Over the weekend, I visited a fellow parishioner, John, who also is recovering at home from surgery. John and his wife, Katie, have a sense of humor that doesn’t seem to quit — no matter what challenges they face. John told a joke about waking up from surgery and telling the medical personnel, “I must have died … because I know you’re from heaven!”

The courage, perseverance and faith of people like Marcia, John and Katie and my cousin’s daughter battling leukemia provide me with perspective in my prayer life; in my walk with God, literally. I’ve thought about abandoning running because of a lingering fear of falling and breaking bones. Sometimes my feet feel clumsy. But fear subsides as I meet it head on and the run takes on its rhythm.

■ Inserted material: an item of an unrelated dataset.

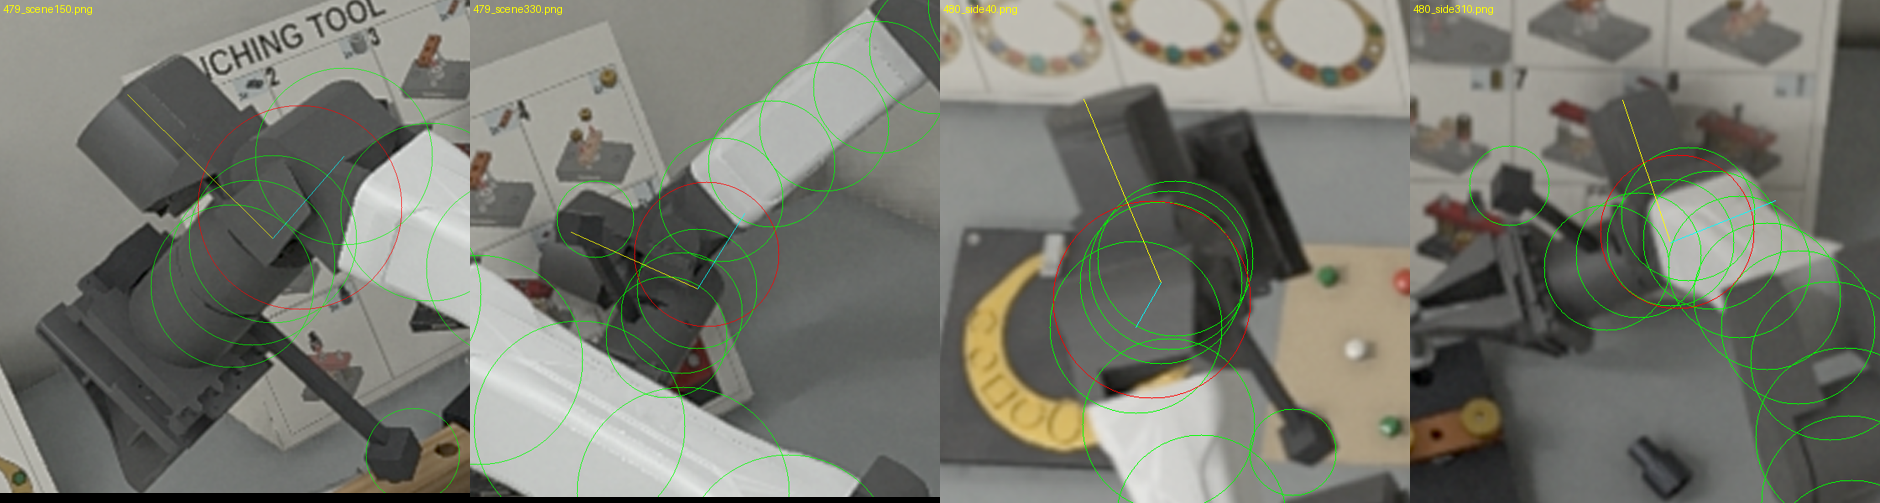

In some small way, maybe I’m trying to empathize with John, Katie, Marcia and my cousin’s daughter. They know that God remains beside them on this sometimes rugged journey.

Amanda has described her mother Marcia’s recovery as a marathon, not a sprint. I can’t take away Marcia’s pain or that of anyone else, but I can run the distance with them through prayer and my small acts of courage and perseverance.

A verse from a canticle in Friday Morning Prayer, Week II, comes to mind:
God is my strength; he makes my feet swift as those of hinds and enables me to go upon the heights.”
These are words that inspired me during my recovery and help me to feel more grateful as I journey with others in their recovery.